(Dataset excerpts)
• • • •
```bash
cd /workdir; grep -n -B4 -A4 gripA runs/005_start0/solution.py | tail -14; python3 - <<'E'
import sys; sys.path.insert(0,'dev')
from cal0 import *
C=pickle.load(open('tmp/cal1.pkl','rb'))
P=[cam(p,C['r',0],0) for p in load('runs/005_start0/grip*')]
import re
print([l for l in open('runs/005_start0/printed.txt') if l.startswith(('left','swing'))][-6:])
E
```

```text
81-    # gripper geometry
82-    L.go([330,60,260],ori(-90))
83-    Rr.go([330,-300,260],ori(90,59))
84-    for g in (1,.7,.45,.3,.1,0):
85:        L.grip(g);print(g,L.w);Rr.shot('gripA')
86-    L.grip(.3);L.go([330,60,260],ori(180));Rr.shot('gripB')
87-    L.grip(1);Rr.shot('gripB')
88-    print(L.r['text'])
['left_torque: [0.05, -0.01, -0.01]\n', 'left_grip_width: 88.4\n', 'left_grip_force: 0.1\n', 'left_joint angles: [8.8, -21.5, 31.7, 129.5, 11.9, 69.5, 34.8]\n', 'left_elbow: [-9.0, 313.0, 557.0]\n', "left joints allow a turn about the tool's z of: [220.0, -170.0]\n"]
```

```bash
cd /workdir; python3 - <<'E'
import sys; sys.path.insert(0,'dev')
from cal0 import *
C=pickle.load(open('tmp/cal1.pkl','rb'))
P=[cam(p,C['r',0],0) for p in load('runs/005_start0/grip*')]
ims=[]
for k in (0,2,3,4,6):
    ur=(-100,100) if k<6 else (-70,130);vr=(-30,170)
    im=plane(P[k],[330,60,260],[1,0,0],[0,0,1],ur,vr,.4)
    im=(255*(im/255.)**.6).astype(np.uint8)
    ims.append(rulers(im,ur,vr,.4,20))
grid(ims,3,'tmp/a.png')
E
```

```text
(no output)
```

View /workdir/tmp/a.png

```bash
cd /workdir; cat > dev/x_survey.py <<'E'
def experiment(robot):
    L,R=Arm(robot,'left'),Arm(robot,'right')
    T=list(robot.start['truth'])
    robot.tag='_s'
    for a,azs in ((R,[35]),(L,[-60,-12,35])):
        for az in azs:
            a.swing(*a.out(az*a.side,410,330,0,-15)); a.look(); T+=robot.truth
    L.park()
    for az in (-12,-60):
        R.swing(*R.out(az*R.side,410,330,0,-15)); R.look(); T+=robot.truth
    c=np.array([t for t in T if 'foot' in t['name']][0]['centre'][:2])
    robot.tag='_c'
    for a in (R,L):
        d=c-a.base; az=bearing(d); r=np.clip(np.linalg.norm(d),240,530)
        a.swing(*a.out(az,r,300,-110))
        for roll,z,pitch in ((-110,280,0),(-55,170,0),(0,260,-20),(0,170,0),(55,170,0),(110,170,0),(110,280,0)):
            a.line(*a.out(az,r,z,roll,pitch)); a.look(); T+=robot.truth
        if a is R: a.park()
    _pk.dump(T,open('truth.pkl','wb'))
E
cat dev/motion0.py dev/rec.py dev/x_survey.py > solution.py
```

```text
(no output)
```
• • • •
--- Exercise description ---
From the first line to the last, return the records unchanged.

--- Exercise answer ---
```bash
cd /workdir; grep -n -B4 -A4 gripA runs/005_start0/solution.py | tail -14; python3 - <<'E'
import sys; sys.path.insert(0,'dev')
from cal0 import *
C=pickle.load(open('tmp/cal1.pkl','rb'))
P=[cam(p,C['r',0],0) for p in load('runs/005_start0/grip*')]
import re
print([l for l in open('runs/005_start0/printed.txt') if l.startswith(('left','swing'))][-6:])
E
```

```text
81-    # gripper geometry
82-    L.go([330,60,260],ori(-90))
83-    Rr.go([330,-300,260],ori(90,59))
84-    for g in (1,.7,.45,.3,.1,0):
85:        L.grip(g);print(g,L.w);Rr.shot('gripA')
86-    L.grip(.3);L.go([330,60,260],ori(180));Rr.shot('gripB')
87-    L.grip(1);Rr.shot('gripB')
88-    print(L.r['text'])
['left_torque: [0.05, -0.01, -0.01]\n', 'left_grip_width: 88.4\n', 'left_grip_force: 0.1\n', 'left_joint angles: [8.8, -21.5, 31.7, 129.5, 11.9, 69.5, 34.8]\n', 'left_elbow: [-9.0, 313.0, 557.0]\n', "left joints allow a turn about the tool's z of: [220.0, -170.0]\n"]
```

```bash
cd /workdir; python3 - <<'E'
import sys; sys.path.insert(0,'dev')
from cal0 import *
C=pickle.load(open('tmp/cal1.pkl','rb'))
P=[cam(p,C['r',0],0) for p in load('runs/005_start0/grip*')]
ims=[]
for k in (0,2,3,4,6):
    ur=(-100,100) if k<6 else (-70,130);vr=(-30,170)
    im=plane(P[k],[330,60,260],[1,0,0],[0,0,1],ur,vr,.4)
    im=(255*(im/255.)**.6).astype(np.uint8)
    ims.append(rulers(im,ur,vr,.4,20))
grid(ims,3,'tmp/a.png')
E
```

```text
(no output)
```

View /workdir/tmp/a.png

```bash
cd /workdir; cat > dev/x_survey.py <<'E'
def experiment(robot):
    L,R=Arm(robot,'left'),Arm(robot,'right')
    T=list(robot.start['truth'])
    robot.tag='_s'
    for a,azs in ((R,[35]),(L,[-60,-12,35])):
        for az in azs:
            a.swing(*a.out(az*a.side,410,330,0,-15)); a.look(); T+=robot.truth
    L.park()
    for az in (-12,-60):
        R.swing(*R.out(az*R.side,410,330,0,-15)); R.look(); T+=robot.truth
    c=np.array([t for t in T if 'foot' in t['name']][0]['centre'][:2])
    robot.tag='_c'
    for a in (R,L):
        d=c-a.base; az=bearing(d); r=np.clip(np.linalg.norm(d),240,530)
        a.swing(*a.out(az,r,300,-110))
        for roll,z,pitch in ((-110,280,0),(-55,170,0),(0,260,-20),(0,170,0),(55,170,0),(110,170,0),(110,280,0)):
            a.line(*a.out(az,r,z,roll,pitch)); a.look(); T+=robot.truth
        if a is R: a.park()
    _pk.dump(T,open('truth.pkl','wb'))
E
cat dev/motion0.py dev/rec.py dev/x_survey.py > solution.py
```

```text
(no output)
```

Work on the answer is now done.